Alzhéimer

El periodista y narrador colombiano Óscar Collazos reflexiona sobre el alzhéimer y como lo enfrentamos personal y socialmente a propósito del ejemplo del político catalán Pasqual Maragall.

Óscar Collazos

Pasqual Maragall

Pasqual Maragall (1941) fue alcalde de Barcelona entre 1982 y 1997 y presidente de la Generalitat (gobierno autonómico) de Catalunya del 2003 al 2006. Gran parte de la proyección internacional de su ciudad y del prestigio que esta adquirió entre las grandes capitales culturales de Europa se debió a la gestión de este hombre clave en el Partido de los Socialistas de Catalunya (PSC). A él se deben los cambios urbanísticos y nuevo talante de las costumbres ciudadanas introducidos en Barcelona a partir de los Juegos Olímpicos de 1992.

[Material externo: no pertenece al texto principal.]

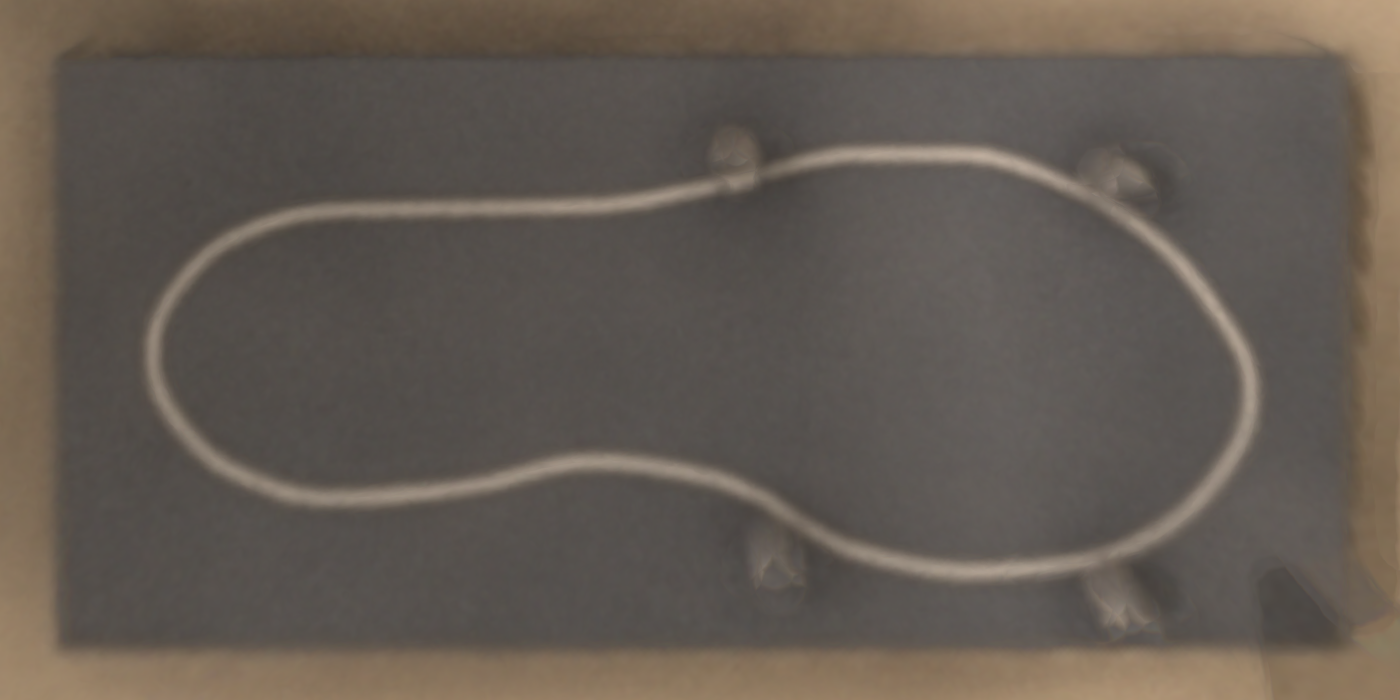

A finales del 2007, Maragall sorprendió a sus coterráneos con la confirmación de un rumor que circulaba desde la primavera anterior, a raíz de los exámenes que se le realizaron en un hospital de Boston. “Hace unos meses me diagnosticaron un principio de la enfermedad de Alzheimer”, dijo el ex alcalde. Y dio así comienzo a una batalla personal y familiar contra la enfermedad, que empezó con la creación y consolidación de la Fundación Pasqual Maragall para la Investigación sobre el Alzhéimer.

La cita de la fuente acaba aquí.